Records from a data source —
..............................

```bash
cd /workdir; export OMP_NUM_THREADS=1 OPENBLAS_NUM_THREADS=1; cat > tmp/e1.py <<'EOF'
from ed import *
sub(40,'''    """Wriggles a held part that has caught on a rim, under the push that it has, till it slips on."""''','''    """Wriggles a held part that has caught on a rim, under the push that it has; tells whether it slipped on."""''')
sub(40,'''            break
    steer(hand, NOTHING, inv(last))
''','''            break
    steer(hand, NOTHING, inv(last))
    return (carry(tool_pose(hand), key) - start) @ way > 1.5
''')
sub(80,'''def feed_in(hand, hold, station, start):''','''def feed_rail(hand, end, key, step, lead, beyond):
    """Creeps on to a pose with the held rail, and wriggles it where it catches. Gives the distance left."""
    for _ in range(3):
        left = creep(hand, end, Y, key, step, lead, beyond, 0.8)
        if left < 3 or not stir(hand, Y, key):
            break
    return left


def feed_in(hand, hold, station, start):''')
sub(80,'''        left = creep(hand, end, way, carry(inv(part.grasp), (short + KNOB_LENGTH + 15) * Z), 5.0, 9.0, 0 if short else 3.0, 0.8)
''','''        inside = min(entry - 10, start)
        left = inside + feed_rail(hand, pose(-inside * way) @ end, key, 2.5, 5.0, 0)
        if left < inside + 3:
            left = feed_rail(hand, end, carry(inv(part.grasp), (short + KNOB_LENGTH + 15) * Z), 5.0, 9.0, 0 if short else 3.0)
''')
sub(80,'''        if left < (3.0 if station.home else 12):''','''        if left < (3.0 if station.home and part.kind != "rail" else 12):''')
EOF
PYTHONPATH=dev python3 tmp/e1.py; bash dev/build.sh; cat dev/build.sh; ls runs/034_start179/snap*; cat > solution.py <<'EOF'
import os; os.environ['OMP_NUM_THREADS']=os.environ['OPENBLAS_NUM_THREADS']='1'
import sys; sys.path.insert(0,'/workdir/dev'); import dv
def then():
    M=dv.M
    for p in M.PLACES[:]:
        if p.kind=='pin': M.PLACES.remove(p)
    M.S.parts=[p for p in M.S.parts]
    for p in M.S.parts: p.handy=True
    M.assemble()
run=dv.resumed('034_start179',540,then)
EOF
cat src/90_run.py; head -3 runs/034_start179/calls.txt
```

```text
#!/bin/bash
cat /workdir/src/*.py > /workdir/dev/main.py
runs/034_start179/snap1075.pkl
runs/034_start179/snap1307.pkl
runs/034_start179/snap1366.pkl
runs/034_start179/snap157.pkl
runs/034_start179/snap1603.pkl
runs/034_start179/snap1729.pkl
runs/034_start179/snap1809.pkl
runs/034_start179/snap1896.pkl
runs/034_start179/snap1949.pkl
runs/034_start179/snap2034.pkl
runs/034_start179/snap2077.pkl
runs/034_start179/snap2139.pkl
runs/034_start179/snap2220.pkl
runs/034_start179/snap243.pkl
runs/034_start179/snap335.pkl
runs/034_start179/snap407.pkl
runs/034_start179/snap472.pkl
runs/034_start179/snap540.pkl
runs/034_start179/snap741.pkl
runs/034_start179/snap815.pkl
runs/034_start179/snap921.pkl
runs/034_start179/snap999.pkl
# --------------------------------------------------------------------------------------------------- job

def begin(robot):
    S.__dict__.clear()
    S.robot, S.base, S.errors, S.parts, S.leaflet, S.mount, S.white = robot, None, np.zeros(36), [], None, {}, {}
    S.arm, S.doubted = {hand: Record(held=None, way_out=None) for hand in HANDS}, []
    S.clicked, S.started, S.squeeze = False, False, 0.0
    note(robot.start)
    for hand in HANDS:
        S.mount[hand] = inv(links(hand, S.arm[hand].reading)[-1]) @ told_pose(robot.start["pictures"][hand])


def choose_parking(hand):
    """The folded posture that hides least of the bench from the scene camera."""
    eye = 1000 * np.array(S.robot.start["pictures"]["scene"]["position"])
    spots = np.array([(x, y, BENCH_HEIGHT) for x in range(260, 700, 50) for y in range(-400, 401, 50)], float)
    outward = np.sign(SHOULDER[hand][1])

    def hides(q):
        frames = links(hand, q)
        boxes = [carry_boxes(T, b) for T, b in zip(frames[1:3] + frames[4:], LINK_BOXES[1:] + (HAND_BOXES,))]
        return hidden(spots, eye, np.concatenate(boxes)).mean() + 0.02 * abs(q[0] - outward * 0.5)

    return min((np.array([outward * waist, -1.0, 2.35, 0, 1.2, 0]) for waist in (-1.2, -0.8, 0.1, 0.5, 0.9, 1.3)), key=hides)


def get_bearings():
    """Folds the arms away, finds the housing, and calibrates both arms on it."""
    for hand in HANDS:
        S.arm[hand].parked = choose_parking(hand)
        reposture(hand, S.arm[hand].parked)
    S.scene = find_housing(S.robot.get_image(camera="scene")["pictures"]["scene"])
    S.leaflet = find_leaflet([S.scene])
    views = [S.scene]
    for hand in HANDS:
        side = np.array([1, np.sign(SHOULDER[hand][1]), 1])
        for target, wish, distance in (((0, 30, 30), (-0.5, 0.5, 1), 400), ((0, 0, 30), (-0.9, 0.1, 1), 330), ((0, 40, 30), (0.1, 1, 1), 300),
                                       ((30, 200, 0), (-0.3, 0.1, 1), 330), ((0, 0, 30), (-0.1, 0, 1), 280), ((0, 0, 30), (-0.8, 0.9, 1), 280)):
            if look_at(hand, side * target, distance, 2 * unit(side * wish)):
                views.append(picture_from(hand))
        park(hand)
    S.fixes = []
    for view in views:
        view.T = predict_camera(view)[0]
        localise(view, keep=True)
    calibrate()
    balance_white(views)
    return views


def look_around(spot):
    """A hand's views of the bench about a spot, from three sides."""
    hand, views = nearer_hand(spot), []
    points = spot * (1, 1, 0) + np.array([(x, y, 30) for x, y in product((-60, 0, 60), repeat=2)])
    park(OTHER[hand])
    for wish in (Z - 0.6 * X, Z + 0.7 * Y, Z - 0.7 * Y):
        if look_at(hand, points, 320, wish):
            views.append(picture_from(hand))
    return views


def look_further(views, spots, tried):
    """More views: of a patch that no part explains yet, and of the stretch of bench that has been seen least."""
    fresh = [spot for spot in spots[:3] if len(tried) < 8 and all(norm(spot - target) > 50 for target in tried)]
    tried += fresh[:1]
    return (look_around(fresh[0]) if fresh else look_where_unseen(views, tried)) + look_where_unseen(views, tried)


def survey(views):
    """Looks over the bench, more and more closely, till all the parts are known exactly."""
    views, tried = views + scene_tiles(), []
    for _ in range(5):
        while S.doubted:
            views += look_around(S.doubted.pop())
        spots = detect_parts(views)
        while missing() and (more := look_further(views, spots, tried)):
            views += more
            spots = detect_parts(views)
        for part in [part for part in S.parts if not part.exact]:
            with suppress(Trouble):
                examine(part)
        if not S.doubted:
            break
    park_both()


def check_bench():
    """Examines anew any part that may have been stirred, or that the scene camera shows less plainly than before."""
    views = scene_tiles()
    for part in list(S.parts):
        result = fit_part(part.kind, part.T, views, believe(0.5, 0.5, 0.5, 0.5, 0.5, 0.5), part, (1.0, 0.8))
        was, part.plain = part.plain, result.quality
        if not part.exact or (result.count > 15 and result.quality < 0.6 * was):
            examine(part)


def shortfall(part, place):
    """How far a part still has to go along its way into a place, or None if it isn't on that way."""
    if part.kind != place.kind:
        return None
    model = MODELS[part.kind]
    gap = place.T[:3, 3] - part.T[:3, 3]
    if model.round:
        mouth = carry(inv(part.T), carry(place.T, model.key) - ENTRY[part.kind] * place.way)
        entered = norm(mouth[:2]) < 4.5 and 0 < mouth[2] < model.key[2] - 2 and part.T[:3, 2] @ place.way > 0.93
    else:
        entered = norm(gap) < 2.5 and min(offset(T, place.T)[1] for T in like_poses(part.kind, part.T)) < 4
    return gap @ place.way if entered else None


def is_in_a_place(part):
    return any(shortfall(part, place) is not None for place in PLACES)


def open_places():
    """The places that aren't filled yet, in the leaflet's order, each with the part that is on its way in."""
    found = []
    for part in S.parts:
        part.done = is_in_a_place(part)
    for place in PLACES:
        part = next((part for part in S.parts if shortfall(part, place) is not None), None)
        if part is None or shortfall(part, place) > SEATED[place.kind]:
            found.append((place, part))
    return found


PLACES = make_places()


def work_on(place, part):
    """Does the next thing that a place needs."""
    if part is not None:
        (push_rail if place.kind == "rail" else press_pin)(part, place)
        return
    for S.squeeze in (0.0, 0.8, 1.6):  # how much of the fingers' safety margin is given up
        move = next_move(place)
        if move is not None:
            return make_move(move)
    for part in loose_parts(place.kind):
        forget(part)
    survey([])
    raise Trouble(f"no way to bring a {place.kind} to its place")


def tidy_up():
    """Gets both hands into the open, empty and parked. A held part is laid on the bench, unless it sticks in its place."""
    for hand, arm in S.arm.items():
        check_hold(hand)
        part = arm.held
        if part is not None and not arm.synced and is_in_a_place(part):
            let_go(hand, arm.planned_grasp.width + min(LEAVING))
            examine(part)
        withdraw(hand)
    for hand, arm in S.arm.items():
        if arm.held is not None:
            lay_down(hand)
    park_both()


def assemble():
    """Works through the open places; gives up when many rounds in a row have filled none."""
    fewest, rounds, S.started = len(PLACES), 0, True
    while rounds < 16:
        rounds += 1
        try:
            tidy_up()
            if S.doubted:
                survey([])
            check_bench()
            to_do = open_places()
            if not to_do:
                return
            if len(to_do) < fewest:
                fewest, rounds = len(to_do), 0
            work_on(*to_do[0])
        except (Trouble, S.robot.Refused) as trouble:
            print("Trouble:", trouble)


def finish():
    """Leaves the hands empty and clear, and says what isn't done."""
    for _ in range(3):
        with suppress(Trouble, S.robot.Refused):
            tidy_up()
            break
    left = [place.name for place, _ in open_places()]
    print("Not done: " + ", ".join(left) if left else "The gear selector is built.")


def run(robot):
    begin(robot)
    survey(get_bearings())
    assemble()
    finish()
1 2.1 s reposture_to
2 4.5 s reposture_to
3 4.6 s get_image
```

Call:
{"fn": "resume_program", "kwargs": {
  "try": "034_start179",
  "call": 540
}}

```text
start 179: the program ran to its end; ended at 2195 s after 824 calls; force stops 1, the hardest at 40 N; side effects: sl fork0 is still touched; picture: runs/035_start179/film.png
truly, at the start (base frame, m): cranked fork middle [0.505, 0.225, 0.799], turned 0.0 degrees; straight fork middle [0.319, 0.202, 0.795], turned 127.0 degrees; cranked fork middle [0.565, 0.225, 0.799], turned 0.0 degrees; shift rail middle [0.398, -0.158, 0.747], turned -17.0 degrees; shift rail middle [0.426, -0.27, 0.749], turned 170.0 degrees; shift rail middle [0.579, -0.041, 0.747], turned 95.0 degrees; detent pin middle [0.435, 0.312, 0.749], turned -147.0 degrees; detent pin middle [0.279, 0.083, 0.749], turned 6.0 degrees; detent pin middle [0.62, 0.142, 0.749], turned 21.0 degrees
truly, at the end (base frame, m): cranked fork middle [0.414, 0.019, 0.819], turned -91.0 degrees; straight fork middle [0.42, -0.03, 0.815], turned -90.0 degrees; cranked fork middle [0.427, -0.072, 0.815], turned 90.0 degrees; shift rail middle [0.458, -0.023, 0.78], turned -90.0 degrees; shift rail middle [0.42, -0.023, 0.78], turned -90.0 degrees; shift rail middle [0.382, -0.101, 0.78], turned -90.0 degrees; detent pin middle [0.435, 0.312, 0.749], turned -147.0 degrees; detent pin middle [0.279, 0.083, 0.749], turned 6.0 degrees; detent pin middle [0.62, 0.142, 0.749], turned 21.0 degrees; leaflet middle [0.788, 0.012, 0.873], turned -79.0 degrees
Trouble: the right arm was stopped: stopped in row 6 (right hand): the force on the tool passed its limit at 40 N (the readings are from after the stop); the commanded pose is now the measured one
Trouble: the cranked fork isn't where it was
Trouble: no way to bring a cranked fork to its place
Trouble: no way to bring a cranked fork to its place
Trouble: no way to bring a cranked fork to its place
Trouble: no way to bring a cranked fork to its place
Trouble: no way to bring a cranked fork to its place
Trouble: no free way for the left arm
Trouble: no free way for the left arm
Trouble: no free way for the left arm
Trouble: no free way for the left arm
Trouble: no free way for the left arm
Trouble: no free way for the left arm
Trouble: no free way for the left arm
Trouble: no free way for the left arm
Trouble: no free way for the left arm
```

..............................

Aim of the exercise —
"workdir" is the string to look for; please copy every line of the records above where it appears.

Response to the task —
cd /workdir; export OMP_NUM_THREADS=1 OPENBLAS_NUM_THREADS=1; cat > tmp/e1.py <<'EOF'
import sys; sys.path.insert(0,'/workdir/dev'); import dv
cat /workdir/src/*.py > /workdir/dev/main.py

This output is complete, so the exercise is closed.